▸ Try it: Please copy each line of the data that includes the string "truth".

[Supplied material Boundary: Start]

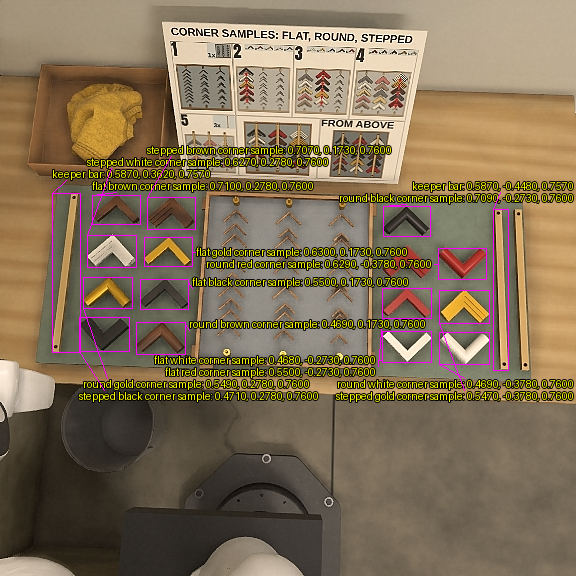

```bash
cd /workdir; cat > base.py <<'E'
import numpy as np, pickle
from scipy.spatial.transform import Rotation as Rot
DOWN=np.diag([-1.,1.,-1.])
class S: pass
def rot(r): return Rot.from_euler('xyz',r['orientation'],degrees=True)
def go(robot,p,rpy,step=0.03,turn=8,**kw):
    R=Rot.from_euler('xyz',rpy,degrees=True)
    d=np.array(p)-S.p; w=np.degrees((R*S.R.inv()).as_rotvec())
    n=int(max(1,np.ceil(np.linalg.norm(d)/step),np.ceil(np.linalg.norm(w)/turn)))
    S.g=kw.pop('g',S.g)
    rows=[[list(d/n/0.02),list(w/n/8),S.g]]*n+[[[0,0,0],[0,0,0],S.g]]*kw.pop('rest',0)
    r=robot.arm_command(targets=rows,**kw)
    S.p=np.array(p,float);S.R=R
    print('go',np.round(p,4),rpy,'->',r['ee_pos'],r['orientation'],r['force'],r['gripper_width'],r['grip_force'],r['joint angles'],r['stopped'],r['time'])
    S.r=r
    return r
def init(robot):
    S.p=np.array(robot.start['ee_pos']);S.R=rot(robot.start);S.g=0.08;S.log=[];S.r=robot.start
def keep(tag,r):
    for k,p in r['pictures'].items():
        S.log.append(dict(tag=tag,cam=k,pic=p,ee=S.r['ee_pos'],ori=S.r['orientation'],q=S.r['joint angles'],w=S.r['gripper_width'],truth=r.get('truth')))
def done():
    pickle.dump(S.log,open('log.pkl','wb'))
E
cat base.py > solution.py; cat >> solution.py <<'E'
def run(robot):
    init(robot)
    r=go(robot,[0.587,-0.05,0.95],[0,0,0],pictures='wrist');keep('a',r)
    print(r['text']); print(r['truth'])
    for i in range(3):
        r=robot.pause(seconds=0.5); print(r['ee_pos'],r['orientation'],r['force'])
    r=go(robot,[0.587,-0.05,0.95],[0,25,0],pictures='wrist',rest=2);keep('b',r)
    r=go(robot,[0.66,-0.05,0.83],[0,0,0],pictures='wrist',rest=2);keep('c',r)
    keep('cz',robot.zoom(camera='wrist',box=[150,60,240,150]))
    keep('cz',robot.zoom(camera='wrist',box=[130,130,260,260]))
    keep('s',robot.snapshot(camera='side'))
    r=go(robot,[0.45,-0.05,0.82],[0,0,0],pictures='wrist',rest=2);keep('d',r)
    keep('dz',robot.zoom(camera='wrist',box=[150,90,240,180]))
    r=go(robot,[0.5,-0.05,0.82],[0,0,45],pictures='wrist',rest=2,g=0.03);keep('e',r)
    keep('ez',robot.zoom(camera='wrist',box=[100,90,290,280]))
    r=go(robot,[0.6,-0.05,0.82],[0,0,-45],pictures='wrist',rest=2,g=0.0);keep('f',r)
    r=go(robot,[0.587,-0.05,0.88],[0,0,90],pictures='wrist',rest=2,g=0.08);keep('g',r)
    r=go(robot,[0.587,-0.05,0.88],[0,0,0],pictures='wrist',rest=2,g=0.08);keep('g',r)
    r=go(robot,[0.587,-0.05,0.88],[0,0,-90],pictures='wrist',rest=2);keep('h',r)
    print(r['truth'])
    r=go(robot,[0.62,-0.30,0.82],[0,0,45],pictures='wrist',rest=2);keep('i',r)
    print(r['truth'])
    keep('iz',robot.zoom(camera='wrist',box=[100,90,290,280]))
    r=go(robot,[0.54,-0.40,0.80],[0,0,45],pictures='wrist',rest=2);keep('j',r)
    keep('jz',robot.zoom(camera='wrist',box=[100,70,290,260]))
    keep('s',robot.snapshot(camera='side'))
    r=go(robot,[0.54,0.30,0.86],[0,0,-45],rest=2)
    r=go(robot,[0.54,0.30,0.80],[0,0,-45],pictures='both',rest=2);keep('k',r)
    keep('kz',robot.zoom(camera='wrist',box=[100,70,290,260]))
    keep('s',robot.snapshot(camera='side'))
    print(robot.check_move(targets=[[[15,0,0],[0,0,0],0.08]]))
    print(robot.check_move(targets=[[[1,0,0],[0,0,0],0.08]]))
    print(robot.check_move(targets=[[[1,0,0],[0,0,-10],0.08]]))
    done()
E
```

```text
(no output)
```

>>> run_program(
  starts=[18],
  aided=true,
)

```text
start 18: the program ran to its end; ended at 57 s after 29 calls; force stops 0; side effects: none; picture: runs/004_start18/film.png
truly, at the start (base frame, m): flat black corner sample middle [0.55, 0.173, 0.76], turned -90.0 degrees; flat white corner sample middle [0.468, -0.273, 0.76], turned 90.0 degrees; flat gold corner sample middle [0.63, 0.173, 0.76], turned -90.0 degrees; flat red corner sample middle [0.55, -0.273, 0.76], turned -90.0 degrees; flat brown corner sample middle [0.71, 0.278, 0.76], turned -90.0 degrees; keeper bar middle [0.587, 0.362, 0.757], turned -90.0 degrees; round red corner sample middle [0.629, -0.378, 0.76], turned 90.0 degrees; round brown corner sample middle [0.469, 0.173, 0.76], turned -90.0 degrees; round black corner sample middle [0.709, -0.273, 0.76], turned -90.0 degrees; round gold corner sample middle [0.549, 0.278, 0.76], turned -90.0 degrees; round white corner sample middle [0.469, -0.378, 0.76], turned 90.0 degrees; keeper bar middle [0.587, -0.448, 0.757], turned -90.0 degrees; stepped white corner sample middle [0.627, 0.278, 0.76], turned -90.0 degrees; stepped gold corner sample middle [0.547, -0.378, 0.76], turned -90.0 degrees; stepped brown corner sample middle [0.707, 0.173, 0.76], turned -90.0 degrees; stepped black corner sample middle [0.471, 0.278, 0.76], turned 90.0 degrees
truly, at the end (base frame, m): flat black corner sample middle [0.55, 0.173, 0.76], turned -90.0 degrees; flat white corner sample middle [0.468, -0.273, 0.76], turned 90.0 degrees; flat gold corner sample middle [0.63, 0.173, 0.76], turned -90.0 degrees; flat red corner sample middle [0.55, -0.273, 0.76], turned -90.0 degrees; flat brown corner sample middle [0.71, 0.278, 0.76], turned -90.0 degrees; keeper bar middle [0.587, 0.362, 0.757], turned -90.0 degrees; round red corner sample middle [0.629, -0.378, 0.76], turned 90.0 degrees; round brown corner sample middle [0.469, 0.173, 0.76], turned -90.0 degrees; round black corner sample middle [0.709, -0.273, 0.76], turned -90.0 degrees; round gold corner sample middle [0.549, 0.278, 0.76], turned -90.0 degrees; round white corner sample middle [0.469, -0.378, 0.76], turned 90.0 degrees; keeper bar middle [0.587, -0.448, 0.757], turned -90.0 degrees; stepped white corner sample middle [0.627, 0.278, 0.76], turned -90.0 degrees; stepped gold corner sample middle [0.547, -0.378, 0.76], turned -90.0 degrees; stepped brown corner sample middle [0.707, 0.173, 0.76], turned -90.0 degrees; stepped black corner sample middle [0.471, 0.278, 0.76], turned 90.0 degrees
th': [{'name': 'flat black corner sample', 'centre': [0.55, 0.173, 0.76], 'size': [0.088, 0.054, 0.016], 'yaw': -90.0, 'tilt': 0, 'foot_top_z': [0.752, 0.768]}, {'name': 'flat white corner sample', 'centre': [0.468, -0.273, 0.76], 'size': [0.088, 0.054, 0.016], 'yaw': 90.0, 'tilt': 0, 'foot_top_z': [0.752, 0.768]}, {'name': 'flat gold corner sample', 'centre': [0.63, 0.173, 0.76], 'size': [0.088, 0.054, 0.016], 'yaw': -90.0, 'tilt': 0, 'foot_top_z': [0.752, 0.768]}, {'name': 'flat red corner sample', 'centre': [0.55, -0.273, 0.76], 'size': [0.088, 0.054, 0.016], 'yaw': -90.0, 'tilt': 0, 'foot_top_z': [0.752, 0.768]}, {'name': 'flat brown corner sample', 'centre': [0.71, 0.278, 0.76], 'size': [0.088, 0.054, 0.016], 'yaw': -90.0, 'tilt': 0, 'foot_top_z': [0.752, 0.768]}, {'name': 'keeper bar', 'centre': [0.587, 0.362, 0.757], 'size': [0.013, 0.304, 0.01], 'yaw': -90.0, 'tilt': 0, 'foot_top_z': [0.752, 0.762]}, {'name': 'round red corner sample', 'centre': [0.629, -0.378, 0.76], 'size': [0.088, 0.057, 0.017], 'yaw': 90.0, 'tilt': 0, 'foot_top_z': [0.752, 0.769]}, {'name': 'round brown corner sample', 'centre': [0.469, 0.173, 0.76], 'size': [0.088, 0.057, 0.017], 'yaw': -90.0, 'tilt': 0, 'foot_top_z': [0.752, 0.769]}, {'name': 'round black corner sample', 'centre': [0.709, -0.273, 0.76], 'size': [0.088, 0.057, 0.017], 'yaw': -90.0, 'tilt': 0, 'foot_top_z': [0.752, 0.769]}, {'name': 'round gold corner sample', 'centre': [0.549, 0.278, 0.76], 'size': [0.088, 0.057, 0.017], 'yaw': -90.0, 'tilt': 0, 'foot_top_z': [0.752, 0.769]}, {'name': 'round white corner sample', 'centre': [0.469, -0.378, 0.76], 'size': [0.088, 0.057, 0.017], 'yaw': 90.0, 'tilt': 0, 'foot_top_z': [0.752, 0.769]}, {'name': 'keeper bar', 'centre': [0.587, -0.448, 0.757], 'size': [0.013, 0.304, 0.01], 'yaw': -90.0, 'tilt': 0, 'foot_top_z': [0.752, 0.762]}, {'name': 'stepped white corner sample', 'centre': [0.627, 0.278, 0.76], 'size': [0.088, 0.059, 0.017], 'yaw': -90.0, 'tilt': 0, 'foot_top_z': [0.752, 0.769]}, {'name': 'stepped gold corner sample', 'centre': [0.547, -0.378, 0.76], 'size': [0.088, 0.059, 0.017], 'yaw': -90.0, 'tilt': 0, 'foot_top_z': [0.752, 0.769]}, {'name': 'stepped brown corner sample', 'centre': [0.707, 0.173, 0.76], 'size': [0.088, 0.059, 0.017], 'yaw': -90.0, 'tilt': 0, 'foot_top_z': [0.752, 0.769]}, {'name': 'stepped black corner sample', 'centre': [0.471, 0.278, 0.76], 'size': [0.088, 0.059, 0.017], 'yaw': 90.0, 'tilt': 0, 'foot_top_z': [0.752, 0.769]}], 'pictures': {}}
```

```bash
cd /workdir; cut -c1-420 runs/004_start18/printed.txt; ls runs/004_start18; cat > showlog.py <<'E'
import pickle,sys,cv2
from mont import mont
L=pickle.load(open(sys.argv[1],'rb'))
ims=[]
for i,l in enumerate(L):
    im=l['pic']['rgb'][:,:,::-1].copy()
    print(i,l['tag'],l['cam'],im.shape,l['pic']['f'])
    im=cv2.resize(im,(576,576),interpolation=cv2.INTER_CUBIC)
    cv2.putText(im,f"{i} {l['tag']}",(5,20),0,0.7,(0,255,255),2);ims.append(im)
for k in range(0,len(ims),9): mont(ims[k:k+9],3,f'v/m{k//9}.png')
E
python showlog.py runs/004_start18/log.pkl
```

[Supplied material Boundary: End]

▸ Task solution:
        S.log.append(dict(tag=tag,cam=k,pic=p,ee=S.r['ee_pos'],ori=S.r['orientation'],q=S.r['joint angles'],w=S.r['gripper_width'],truth=r.get('truth')))
    print(r['text']); print(r['truth'])
    print(r['truth'])
    print(r['truth'])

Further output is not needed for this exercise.